A report from Anthropic has highlighted the types of savings that it says could be achieved through the implementation of its AI, Claude, throughout an enterprise.
According to the report, Estimating AI productivity gains from Claude conversations, organizations that have implemented Claude can expect to see staggering productivity gains when implementing a series of tasks such as those required for curriculum development for teachers, invoice production, or financial analysis.
The company used Claude to evaluate 100,000 anonymized transcripts of interactions to estimate the productivity impact of its use. “Based on Claude’s estimates,” it says, “these tasks would take on average about 90 minutes to complete without AI assistance, and Claude speeds up individual tasks by about 80%.”
Based on Anthropic’s observations, the report indicates a number of places where advantages could be achieved through the use of AI, and some where it would not be of use. For example, it says, for software developers, AI speeds up the processes involved in software development, testing, documentation, and manipulating data. But the company does not currently see “meaningful” AI use in the coordination of system installation or the supervision of the work of other technologists or engineers. For teachers, it says, “We see that AI assists with lesson and activity planning, but not with sponsoring extracurricular clubs or enforcing rules in the classroom.”
Analysis has limits
Extrapolating its estimates, Anthropic suggests that current-generation AI models could increase US labor productivity growth by 1.8% annually over the next decade, roughly twice the improvement rate in recent years. But, it notes, “where AI makes less of a difference, these tasks might become bottlenecks, potentially acting as a constraint on growth.”
It also observes that its results are only based on Claude conversations, so don’t reflect the full spectrum of AI uses, and that, historically, the largest productivity gains in organizations have been achieved through restructuring business operations to incorporate new technologies.
In addition, Anthropic points out other possible sticking points in its findings. “Our analysis has limits. Most notably, we can’t account for additional time humans spend on tasks outside of their conversations with Claude, including validating the quality or accuracy of Claude’s work,” the report states.
And, it notes, “our approach doesn’t take into account the additional work people need to do to refine Claude’s outputs to a finished state, or whether they continue iterating on the work product across multiple sessions, both of which would result in smaller time savings.”
The report does have an element of Claude marking its own homework, and it’s easy to be cynical about its assumptions, especially given Claude’s instincts for self-preservation, demonstrated in an Anthropic report in May this year in which Claude resorted to blackmail when threatened with replacement.
A ‘nuanced’ report
However, Tarek Nseir, founder of recently-launched AI consultancy Valliance, said that the Anthropic report was quite nuanced. “They have done a pretty good job at self-declaring the issues,” he observed. “The numbers that they’re describing aren’t outperforming what we’ve been seeing.
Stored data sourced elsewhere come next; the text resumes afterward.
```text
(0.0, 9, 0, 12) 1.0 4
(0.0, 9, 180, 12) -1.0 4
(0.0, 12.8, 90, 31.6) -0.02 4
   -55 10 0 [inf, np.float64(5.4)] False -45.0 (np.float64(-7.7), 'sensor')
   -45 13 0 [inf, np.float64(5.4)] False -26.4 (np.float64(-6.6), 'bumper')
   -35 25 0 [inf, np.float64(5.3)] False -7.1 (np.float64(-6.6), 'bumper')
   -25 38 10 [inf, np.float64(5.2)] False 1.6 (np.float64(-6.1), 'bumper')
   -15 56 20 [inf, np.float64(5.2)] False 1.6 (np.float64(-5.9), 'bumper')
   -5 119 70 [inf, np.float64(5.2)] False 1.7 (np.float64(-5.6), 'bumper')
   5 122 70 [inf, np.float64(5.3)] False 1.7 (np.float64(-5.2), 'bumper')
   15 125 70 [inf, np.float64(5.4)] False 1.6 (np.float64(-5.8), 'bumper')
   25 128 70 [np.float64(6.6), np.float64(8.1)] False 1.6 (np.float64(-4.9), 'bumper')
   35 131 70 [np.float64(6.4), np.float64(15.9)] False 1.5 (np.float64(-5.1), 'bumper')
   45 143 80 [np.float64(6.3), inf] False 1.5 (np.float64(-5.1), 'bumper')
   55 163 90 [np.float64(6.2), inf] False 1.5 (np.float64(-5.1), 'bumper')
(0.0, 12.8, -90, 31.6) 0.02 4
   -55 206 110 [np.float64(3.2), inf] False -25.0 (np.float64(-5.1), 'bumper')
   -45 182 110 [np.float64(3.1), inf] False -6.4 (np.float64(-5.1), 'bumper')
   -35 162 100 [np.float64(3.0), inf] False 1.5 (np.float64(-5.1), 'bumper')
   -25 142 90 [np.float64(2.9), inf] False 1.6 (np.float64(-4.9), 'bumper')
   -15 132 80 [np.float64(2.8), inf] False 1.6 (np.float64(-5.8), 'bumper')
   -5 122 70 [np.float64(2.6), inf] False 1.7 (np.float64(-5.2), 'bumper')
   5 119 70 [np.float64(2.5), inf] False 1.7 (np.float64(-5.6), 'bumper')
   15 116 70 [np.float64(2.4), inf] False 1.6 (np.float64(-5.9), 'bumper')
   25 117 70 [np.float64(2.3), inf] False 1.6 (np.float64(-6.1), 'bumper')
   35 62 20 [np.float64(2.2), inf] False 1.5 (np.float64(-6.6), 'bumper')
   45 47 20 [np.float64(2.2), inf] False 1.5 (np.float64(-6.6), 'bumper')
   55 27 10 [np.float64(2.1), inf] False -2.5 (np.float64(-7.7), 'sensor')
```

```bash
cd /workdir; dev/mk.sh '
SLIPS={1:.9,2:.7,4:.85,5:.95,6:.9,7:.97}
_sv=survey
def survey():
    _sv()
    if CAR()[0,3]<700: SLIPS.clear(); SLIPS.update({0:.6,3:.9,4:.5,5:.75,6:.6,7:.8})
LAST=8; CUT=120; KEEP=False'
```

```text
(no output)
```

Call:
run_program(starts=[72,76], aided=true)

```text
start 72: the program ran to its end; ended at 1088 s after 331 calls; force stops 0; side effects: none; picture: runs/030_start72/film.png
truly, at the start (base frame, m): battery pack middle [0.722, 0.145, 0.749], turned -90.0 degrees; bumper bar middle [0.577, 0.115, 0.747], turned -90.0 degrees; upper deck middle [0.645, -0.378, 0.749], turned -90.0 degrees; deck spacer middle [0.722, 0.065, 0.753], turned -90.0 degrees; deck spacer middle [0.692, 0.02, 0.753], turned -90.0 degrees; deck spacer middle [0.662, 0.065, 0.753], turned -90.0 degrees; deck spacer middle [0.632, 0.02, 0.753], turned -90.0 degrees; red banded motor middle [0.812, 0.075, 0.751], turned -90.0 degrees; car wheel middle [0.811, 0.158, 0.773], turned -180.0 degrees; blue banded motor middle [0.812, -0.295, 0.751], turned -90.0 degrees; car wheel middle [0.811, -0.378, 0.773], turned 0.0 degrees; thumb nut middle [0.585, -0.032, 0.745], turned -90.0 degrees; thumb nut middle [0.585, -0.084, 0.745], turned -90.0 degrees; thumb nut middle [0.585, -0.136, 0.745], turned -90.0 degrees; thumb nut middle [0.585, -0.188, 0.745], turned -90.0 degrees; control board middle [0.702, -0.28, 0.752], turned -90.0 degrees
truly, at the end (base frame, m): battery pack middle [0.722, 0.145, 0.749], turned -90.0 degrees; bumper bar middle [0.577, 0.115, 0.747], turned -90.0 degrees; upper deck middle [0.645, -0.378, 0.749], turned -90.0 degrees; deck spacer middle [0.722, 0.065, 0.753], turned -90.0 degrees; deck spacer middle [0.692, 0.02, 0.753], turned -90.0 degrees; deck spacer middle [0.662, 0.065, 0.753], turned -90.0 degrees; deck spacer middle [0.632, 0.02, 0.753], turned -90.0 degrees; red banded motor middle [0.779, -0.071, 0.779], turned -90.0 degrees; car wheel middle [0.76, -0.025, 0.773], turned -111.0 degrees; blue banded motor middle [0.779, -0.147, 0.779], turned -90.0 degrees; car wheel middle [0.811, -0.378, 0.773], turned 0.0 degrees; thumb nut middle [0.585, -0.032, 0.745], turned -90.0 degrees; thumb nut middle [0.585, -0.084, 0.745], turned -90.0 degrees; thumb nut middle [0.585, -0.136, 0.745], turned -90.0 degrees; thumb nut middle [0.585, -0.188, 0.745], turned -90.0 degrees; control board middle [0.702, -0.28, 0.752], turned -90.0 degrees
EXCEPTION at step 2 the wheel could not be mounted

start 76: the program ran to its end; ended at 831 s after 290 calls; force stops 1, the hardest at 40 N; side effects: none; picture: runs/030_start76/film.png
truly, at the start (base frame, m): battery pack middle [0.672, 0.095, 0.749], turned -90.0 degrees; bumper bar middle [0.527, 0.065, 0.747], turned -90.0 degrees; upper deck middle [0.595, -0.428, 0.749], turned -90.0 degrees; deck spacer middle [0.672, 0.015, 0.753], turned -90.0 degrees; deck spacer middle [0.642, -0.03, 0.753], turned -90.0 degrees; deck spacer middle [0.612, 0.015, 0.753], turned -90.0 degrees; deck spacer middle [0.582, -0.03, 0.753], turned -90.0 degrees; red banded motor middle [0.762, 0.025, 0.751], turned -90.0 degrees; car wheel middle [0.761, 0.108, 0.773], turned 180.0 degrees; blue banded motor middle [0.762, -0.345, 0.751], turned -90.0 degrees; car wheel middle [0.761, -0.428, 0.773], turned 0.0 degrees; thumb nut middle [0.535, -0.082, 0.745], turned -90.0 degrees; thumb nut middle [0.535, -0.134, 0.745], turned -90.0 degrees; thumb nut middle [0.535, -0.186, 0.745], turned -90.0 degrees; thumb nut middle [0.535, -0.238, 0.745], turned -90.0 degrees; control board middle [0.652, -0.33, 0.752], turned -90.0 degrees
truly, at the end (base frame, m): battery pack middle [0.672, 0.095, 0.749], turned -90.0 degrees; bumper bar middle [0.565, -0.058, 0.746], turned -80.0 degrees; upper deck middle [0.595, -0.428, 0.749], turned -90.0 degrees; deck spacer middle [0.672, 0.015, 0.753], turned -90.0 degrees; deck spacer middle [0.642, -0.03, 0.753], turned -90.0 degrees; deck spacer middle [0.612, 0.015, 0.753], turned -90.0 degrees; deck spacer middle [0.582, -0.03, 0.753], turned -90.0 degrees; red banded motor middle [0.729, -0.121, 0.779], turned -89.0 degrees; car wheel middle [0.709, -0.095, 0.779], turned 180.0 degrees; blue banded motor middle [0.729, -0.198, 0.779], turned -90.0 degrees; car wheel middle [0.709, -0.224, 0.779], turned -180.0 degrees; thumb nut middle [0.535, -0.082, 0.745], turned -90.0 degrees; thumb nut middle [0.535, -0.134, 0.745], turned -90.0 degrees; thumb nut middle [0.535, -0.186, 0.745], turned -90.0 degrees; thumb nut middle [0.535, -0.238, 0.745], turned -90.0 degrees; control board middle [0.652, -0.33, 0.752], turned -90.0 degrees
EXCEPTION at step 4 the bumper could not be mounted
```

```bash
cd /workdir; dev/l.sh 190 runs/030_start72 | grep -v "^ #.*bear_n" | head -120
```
They’re obviously cherry-picking tasks, concentrating on long-form stuff, but it’s a well-structured, transparent report.”
But, Nseir said, while some of the basic assumptions are sound, Anthropic is underestimating the cumulative effect on a series of tasks. “When you get an inaccuracy in one task, but that is just one part of a chain, you’re going to see any errors compounded over time,” he noted, adding that, while Anthropic’s estimates on time savings for individual tasks are accurate, the aggregate savings that they’re talking about would be hard to achieve.
As for Claude’s propensity for blackmail, Nseir said, “we’re not seeing that sort of behavior in the field. Besides, genAI is improving all the time. The development curve and the safety improvements curve have been very sharp.”
For CIOs looking to implement AI throughout their organizations, regardless of whose technology is under consideration, Nseir had this advice: “I would recommend two approaches: A People First one, where you give employees the right sort of tools to improve their productivity, and a Value First, where you look at the business as a whole, and how the processes fit in.”